The second aspect is the awareness of recognizing an experiential item other than self, and then to be aware of recognizing another such experiential item while remaining aware of the first. Continued awareness of the recognition episode in the present act of recognition is again necessary for the two moments of life to be distinguished one from the other. Otherwise, the current fragment of experience would be the only item of awareness. The current awareness of the preceding fragment of experience makes possible copresent moments of life. Two moments of life are copresent if both are accessible to reflection or other possible operations.

An act of recognition is essentially an act of segmentation in that one separates what is being recognized from a background of possibilities. Recognizing an experiential item followed by recognizing another experiential item are sequential acts of segmentation. When the preceding recognition episode remains within awareness in a current recognition episode, this opens the possibility of becoming aware that the preceding moment of life comes before the current moment.

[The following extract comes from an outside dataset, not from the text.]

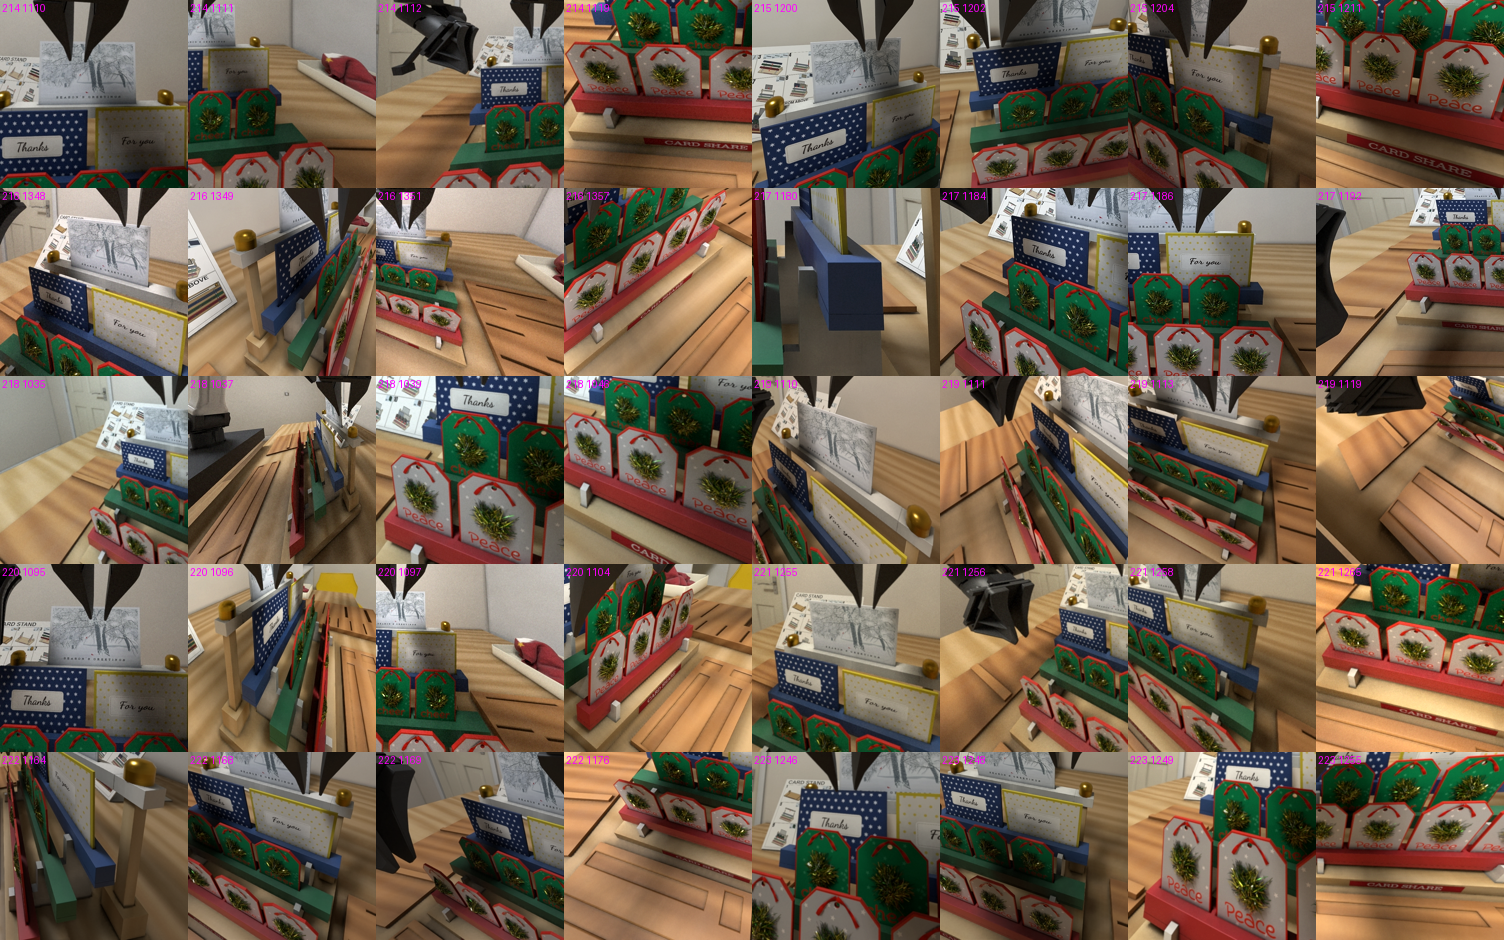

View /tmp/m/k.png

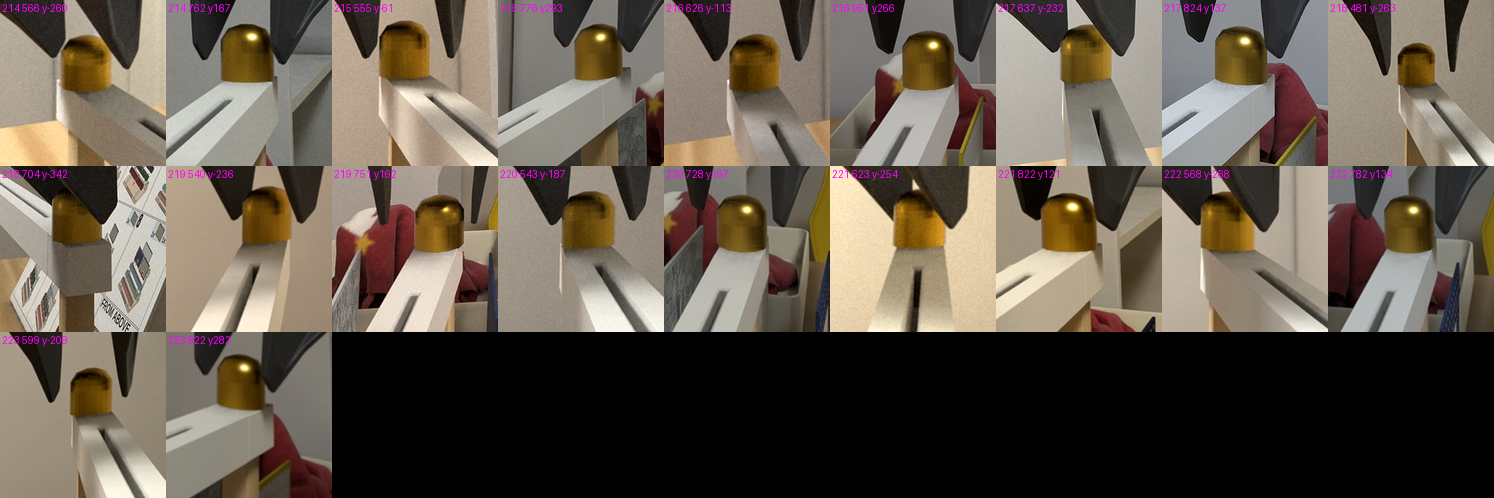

So, the separation of two fragments of experience by one preceding the other in experience does not necessarily mean that the two fragments are experienced only sequentially. By bringing the preceding recognition episode into the present through a regeneration of the preceding fragment, the individual can experience a copresence of the two fragments. It is in this conceptual sense that the breaking apart of moments of life can be regarded as simultaneous as well as sequential. Both the sense of simultaneity and the sense of sequentiality are the results of conceptual acts and both involve bringing forth a preceding fragment of experience into the present by means of a regeneration of the preceding experience. I emphasize that becoming aware that one moment of life precedes another opens the possibility of experiencing both moments of life together, and vice versa. Neither is the more primitive. That is not to say that one does not experience simultaneous or sequential events. But these experiences are the results of an active intellect that organizes the experiences in a particular way.

Establishing Two as Unity

Regenerating a preceding fragment of experience in a current recognition episode is different than uniting the two fragments into a composite unit. Regardless of whether a child experiences two items as occurring sequentially or simultaneously in a way that I have been speaking, the items would remain separate and distinct rather than be reunited into a two-oneness if the uniting operation has not emerged. What this means is that Brouwer’s basal intuition of mathematics depends on the construction of the uniting operation rather than the other way around. From a developmental perspective, Brouwer’s basal intuition of mathematics is produced by the uniting operation – that is, it is a construction and not a given intuition.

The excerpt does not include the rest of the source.